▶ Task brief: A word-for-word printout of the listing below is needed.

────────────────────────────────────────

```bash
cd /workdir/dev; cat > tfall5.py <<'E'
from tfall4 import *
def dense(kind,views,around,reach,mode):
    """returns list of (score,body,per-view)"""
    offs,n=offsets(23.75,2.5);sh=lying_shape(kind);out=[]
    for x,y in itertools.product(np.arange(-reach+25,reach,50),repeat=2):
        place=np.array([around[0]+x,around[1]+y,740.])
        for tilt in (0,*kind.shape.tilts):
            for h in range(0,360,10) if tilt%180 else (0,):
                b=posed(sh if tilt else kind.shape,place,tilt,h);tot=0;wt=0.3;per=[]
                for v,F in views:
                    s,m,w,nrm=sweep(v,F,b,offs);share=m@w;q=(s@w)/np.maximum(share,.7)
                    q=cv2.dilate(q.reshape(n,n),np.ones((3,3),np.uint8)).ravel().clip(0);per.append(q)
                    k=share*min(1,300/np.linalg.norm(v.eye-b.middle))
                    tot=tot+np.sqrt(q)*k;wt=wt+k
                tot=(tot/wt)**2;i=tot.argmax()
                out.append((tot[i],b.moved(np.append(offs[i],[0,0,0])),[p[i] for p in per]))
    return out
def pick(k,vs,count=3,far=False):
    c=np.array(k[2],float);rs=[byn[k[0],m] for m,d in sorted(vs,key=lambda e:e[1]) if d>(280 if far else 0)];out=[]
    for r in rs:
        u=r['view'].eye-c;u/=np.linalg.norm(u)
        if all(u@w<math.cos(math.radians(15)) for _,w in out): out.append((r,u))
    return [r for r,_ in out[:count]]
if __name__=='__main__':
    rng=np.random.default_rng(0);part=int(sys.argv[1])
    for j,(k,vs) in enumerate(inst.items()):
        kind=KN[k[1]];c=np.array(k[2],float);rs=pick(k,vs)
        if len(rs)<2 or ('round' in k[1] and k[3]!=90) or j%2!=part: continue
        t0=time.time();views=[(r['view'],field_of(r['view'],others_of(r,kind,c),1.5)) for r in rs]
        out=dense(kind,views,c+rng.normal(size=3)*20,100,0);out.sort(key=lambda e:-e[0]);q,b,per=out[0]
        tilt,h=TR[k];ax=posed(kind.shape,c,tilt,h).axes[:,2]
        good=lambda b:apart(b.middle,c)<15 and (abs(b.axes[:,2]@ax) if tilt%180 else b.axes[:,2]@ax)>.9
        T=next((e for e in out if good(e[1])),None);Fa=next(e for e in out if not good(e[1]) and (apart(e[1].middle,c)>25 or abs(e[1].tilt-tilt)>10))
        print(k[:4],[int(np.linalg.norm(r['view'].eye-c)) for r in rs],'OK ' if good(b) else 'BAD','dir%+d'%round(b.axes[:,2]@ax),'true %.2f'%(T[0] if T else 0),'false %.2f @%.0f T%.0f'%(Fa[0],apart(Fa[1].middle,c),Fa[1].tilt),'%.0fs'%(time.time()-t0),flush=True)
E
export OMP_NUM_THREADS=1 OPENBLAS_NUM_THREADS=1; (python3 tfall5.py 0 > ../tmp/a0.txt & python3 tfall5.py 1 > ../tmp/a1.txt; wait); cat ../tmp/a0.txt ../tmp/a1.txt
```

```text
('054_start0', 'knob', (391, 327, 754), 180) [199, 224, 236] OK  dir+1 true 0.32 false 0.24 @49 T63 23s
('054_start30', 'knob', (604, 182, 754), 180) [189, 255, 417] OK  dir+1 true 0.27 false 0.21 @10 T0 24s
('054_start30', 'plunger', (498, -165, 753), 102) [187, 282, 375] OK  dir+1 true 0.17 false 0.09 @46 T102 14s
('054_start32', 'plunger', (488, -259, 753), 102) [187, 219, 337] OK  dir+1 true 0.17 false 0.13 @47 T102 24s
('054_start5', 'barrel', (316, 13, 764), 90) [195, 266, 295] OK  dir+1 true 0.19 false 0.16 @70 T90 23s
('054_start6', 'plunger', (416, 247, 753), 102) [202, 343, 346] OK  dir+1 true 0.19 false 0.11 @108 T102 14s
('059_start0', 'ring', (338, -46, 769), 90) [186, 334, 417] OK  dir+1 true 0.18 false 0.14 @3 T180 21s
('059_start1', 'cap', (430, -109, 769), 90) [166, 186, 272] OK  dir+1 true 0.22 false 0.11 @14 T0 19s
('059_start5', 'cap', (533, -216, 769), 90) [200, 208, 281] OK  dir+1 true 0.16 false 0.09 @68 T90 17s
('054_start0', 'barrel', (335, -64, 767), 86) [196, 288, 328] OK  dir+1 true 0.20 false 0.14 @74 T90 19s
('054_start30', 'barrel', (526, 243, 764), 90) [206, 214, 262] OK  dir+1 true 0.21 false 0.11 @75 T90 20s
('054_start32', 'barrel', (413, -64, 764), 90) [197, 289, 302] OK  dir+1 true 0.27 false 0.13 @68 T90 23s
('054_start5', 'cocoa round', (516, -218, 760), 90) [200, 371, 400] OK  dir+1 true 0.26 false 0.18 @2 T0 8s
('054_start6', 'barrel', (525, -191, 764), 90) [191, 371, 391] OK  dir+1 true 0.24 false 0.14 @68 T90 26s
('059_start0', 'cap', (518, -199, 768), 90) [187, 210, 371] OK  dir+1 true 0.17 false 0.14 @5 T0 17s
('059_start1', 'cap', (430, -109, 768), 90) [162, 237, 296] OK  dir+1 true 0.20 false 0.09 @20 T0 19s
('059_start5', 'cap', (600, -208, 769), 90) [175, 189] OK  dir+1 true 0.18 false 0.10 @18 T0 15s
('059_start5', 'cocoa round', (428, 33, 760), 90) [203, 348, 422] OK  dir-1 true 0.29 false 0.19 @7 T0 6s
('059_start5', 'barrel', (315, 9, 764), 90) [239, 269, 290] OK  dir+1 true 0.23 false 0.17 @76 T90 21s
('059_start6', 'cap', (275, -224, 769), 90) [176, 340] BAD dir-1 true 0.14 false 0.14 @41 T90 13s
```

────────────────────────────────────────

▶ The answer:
```bash
cd /workdir/dev; cat > tfall5.py <<'E'
from tfall4 import *
def dense(kind,views,around,reach,mode):
    """returns list of (score,body,per-view)"""
    offs,n=offsets(23.75,2.5);sh=lying_shape(kind);out=[]
    for x,y in itertools.product(np.arange(-reach+25,reach,50),repeat=2):
        place=np.array([around[0]+x,around[1]+y,740.])
        for tilt in (0,*kind.shape.tilts):
            for h in range(0,360,10) if tilt%180 else (0,):
                b=posed(sh if tilt else kind.shape,place,tilt,h);tot=0;wt=0.3;per=[]
                for v,F in views:
                    s,m,w,nrm=sweep(v,F,b,offs);share=m@w;q=(s@w)/np.maximum(share,.7)
                    q=cv2.dilate(q.reshape(n,n),np.ones((3,3),np.uint8)).ravel().clip(0);per.append(q)
                    k=share*min(1,300/np.linalg.norm(v.eye-b.middle))
                    tot=tot+np.sqrt(q)*k;wt=wt+k
                tot=(tot/wt)**2;i=tot.argmax()
                out.append((tot[i],b.moved(np.append(offs[i],[0,0,0])),[p[i] for p in per]))
    return out
def pick(k,vs,count=3,far=False):
    c=np.array(k[2],float);rs=[byn[k[0],m] for m,d in sorted(vs,key=lambda e:e[1]) if d>(280 if far else 0)];out=[]
    for r in rs:
        u=r['view'].eye-c;u/=np.linalg.norm(u)
        if all(u@w<math.cos(math.radians(15)) for _,w in out): out.append((r,u))
    return [r for r,_ in out[:count]]
if __name__=='__main__':
    rng=np.random.default_rng(0);part=int(sys.argv[1])
    for j,(k,vs) in enumerate(inst.items()):
        kind=KN[k[1]];c=np.array(k[2],float);rs=pick(k,vs)
        if len(rs)<2 or ('round' in k[1] and k[3]!=90) or j%2!=part: continue
        t0=time.time();views=[(r['view'],field_of(r['view'],others_of(r,kind,c),1.5)) for r in rs]
        out=dense(kind,views,c+rng.normal(size=3)*20,100,0);out.sort(key=lambda e:-e[0]);q,b,per=out[0]
        tilt,h=TR[k];ax=posed(kind.shape,c,tilt,h).axes[:,2]
        good=lambda b:apart(b.middle,c)<15 and (abs(b.axes[:,2]@ax) if tilt%180 else b.axes[:,2]@ax)>.9
        T=next((e for e in out if good(e[1])),None);Fa=next(e for e in out if not good(e[1]) and (apart(e[1].middle,c)>25 or abs(e[1].tilt-tilt)>10))
        print(k[:4],[int(np.linalg.norm(r['view'].eye-c)) for r in rs],'OK ' if good(b) else 'BAD','dir%+d'%round(b.axes[:,2]@ax),'true %.2f'%(T[0] if T else 0),'false %.2f @%.0f T%.0f'%(Fa[0],apart(Fa[1].middle,c),Fa[1].tilt),'%.0fs'%(time.time()-t0),flush=True)
E
export OMP_NUM_THREADS=1 OPENBLAS_NUM_THREADS=1; (python3 tfall5.py 0 > ../tmp/a0.txt & python3 tfall5.py 1 > ../tmp/a1.txt; wait); cat ../tmp/a0.txt ../tmp/a1.txt
```

```text
('054_start0', 'knob', (391, 327, 754), 180) [199, 224, 236] OK  dir+1 true 0.32 false 0.24 @49 T63 23s
('054_start30', 'knob', (604, 182, 754), 180) [189, 255, 417] OK  dir+1 true 0.27 false 0.21 @10 T0 24s
('054_start30', 'plunger', (498, -165, 753), 102) [187, 282, 375] OK  dir+1 true 0.17 false 0.09 @46 T102 14s
('054_start32', 'plunger', (488, -259, 753), 102) [187, 219, 337] OK  dir+1 true 0.17 false 0.13 @47 T102 24s
('054_start5', 'barrel', (316, 13, 764), 90) [195, 266, 295] OK  dir+1 true 0.19 false 0.16 @70 T90 23s
('054_start6', 'plunger', (416, 247, 753), 102) [202, 343, 346] OK  dir+1 true 0.19 false 0.11 @108 T102 14s
('059_start0', 'ring', (338, -46, 769), 90) [186, 334, 417] OK  dir+1 true 0.18 false 0.14 @3 T180 21s
('059_start1', 'cap', (430, -109, 769), 90) [166, 186, 272] OK  dir+1 true 0.22 false 0.11 @14 T0 19s
('059_start5', 'cap', (533, -216, 769), 90) [200, 208, 281] OK  dir+1 true 0.16 false 0.09 @68 T90 17s
('054_start0', 'barrel', (335, -64, 767), 86) [196, 288, 328] OK  dir+1 true 0.20 false 0.14 @74 T90 19s
('054_start30', 'barrel', (526, 243, 764), 90) [206, 214, 262] OK  dir+1 true 0.21 false 0.11 @75 T90 20s
('054_start32', 'barrel', (413, -64, 764), 90) [197, 289, 302] OK  dir+1 true 0.27 false 0.13 @68 T90 23s
('054_start5', 'cocoa round', (516, -218, 760), 90) [200, 371, 400] OK  dir+1 true 0.26 false 0.18 @2 T0 8s
('054_start6', 'barrel', (525, -191, 764), 90) [191, 371, 391] OK  dir+1 true 0.24 false 0.14 @68 T90 26s
('059_start0', 'cap', (518, -199, 768), 90) [187, 210, 371] OK  dir+1 true 0.17 false 0.14 @5 T0 17s
('059_start1', 'cap', (430, -109, 768), 90) [162, 237, 296] OK  dir+1 true 0.20 false 0.09 @20 T0 19s
('059_start5', 'cap', (600, -208, 769), 90) [175, 189] OK  dir+1 true 0.18 false 0.10 @18 T0 15s
('059_start5', 'cocoa round', (428, 33, 760), 90) [203, 348, 422] OK  dir-1 true 0.29 false 0.19 @7 T0 6s
('059_start5', 'barrel', (315, 9, 764), 90) [239, 269, 290] OK  dir+1 true 0.23 false 0.17 @76 T90 21s
('059_start6', 'cap', (275, -224, 769), 90) [176, 340] BAD dir-1 true 0.14 false 0.14 @41 T90 13s
```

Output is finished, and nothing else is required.